Son escenas idealizadas, claro; nadie esperaría realismo de la publicidad. Pero retratan la esencia de una idea de momentos felices que seguramente compartimos la mayoría de los seres humanos: la felicidad se alcanza en compañía, en circunstancias de intercambio generoso. Con otros, dando. En confianza.
“Los que no festejamos la navidad, ¿dónde nos juntamos a no festejarla?” @DiegoFonsecaDF. Twitter.
Sin embargo, la simple acumulación de gente2 y la celebración no garantizan el disfrute, y las actividades en compañía no son igual de buenas para todos. Relacionarse, convivir, disfrutar y amar son cosas que se aprenden, desde la infancia, y se practican a lo largo de la vida3. No todo el mundo tiene la suerte de nacer y crecer en un entorno familiar y social propicio, y aun así la vida siempre se reservará el derecho a golpear a algunos hasta hacerlos en mayor o menor grado emocionalmente discapacitados, o simplemente despojarlos de toda posibilidad material de gozo.
En lo personal, tener una familia cariñosa y amigos, ganas de vernos, comida para compartir, un techo y la certeza de pasarlo bien me hacen un privilegiado. Lo aprecio, agradezco a la vida y lo disfrutaré todo lo que pueda. Pero no me olvido de quienes no son tan afortunados como yo.
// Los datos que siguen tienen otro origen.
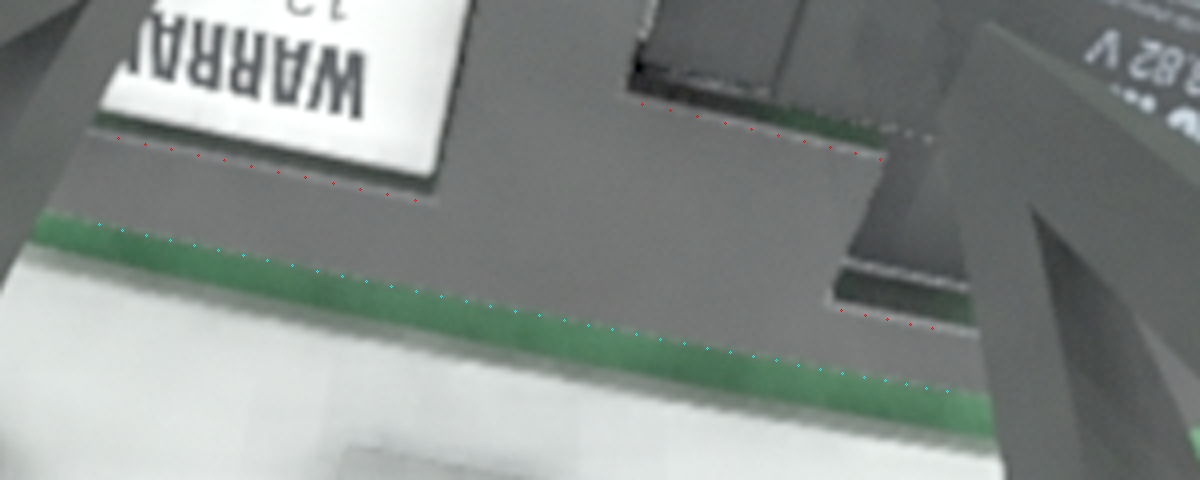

Si algo podemos enseñar a los más jóvenes en estas fiestas es el valor de la familia y los amigos, el inmenso valor de los demás en nuestras vidas.
Memorias
Pasé solo la Nochebuena de 1970, internado en la sala de infecciosos del Sanatorio Español, con hepatitis. En la habitación al lado de la mía estaba, en las mismas condiciones, mi hermana Gloria. Por la tarde, nuestros padres y no sé si alguien más fueron a visitarnos. En la noche, la monja a cargo de la sala4 pasó a conversar un rato y nada más. A dormir. Los dos pasamos la fecha sin inmutarnos. Cero drama. Si no recuerdo mal, mi regalo de Navidad fueron libros. Lo que me preocupaba eran los exámenes semestrales de tercero de prepa, que tuve que hacer todos extraordinarios.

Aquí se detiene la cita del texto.